Felix Higl

Personal information
- Date of birth: 8 January 1997 (age 29)
- Place of birth: Cologne, Germany
- Height: 1.94 m (6 ft 4 in)
- Position: Forward

Team information
- Current team: Preußen Münster
- Number: 33

Youth career
- 0000–2012: Eintracht Freiburg
- 2012–2013: SC Freiburg
- 2013–2014: TSG Hoffenheim
- 2014–2015: Freiburger FC

Senior career*
- Years: Team / Apps / (Gls)
- 2015: Freiburger FC / 1 / (0)
- 2015–2016: 1. FC Heidenheim / 0 / (0)
- 2016–2019: Bahlinger SC / 74 / (10)
- 2019–2021: SSV Ulm / 69 / (27)
- 2021–2023: VfL Osnabrück / 63 / (6)
- 2023–2025: SSV Ulm 1846 / 63 / (12)
- 2025–2026: Greuther Fürth / 19 / (1)
- 2026–: Preußen Münster / 0 / (0)

= Felix Higl =

German footballer

Felix Higl (born 8 January 1997) is a German professional footballer who plays as a forward for club Preußen Münster.

==Career==
Born in Cologne, Higl played youth football for Eintracht Freiburg, SC Freiburg and TSG Hoffenheim before joining Freiburger FC in 2014. He made 1 senior appearance for Freiburger FC during the 2014–15 season, coming on as a substitute in a 1–1 Oberliga Baden-Württemberg draw with SV Spielberg in March 2015. He spent the 2015–16 season with the under-19s of 1. FC Heidenheim, before joining Bahlinger SC on a three-year contract in summer 2016. After 10 goals in 74 appearances for Bahlinger SC, Higl signed for Regionalliga Südwest club SSV Ulm in January 2019 on a two-and-a-half-year contract.
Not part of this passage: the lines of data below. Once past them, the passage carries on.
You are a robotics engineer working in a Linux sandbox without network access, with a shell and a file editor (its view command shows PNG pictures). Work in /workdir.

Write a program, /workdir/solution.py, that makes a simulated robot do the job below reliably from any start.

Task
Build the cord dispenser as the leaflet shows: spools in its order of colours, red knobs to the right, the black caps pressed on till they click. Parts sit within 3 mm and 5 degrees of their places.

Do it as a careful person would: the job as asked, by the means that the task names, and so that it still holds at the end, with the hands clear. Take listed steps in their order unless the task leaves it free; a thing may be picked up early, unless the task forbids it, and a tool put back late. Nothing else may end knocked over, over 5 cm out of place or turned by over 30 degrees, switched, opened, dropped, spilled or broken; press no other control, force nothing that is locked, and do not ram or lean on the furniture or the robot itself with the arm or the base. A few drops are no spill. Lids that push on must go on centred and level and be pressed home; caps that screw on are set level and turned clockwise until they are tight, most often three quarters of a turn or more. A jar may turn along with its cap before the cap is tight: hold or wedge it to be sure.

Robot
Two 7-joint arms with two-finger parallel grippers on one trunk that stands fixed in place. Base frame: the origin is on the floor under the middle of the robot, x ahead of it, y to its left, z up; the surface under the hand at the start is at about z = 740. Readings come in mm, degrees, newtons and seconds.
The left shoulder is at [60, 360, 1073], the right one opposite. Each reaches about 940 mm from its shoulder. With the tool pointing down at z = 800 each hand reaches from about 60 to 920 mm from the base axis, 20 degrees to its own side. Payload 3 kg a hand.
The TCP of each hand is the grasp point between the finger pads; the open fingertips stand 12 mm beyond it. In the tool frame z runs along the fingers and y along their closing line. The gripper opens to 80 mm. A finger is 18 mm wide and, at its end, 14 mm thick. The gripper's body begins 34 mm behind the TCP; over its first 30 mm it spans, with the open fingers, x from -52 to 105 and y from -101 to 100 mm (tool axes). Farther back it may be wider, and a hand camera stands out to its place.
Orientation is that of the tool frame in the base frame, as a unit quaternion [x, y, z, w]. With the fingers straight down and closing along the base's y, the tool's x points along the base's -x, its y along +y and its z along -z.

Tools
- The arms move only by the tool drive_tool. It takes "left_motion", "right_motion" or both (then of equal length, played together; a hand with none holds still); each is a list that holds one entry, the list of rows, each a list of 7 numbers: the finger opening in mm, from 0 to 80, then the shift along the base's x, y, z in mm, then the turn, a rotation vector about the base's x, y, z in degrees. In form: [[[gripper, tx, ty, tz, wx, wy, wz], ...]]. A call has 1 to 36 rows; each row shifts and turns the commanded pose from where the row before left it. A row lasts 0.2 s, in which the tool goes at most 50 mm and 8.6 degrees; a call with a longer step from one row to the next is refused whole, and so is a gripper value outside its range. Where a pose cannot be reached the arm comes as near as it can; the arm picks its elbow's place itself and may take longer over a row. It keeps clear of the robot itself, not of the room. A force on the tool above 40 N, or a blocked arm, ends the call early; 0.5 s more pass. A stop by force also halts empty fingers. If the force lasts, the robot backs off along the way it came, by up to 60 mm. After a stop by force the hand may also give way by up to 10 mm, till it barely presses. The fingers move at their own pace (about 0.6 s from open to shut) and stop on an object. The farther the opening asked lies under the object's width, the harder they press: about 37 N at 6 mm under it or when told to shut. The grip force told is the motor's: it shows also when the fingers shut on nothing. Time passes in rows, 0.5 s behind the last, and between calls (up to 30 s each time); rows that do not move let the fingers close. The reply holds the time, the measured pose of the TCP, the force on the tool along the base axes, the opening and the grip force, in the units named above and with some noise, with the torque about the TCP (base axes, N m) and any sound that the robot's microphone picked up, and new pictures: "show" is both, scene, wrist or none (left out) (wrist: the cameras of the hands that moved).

Across two and a half seasons at Ulm, he scored 27 in 69 games.

In June 2021, Higl signed for VfL Osnabrück of the 3. Liga on a two-year contract.

On 24 June 2025, Higl signed a two-year contract with 2. Bundesliga club Greuther Fürth.

==Career statistics==

Appearances and goals by club, season and competition
Club: Season; League; Cup; Europe; Other; Total
Division: Apps; Goals; Apps; Goals; Apps; Goals; Apps; Goals; Apps; Goals
Freiburger FC: 2014–25; Oberliga Baden-Württemberg; 1; 0; 0; 0; —; —; 1; 0
Bahlinger SC: 2016–17; Oberliga Baden-Württemberg; 28; 1; 0; 0; —; 4; 0; 32; 1
2017–18: 28; 5; 0; 0; —; 3; 0; 31; 5
2018–19: 18; 4; 0; 0; —; 4; 1; 22; 8
Total: 74; 10; 0; 0; 0; 0; 11; 1; 85; 11
SSV Ulm: 2018–19; Regionalliga Südwest; 10; 9; 0; 0; —; 3; 2; 13; 11
2019–20: 20; 5; 1; 0; —; 5; 5; 26; 10
2020–21: 39; 13; 2; 1; —; 4; 8; 45; 22
Total: 69; 27; 3; 1; 0; 0; 12; 15; 84; 43
VfL Osnabrück: 2021–22; 3. Liga; 36; 4; 2; 0; —; 2; 2; 40; 6
2022–23: 27; 2; 0; 0; —; 2; 0; 29; 2
Total: 63; 6; 2; 0; 0; 0; 4; 2; 69; 8
SSV Ulm: 2023–24; 3. Liga; 34; 7; 0; 0; —; 4; 2; 38; 9
2024–25: 2. Bundesliga; 23; 4; 1; 0; —; —; 24; 4
Total: 57; 11; 1; 0; 0; 0; 4; 2; 62; 13
Career total: 264; 54; 6; 1; 0; 0; 31; 20; 301; 75

==Personal life==
Higl is the son of former Bundesliga player Alfons Higl.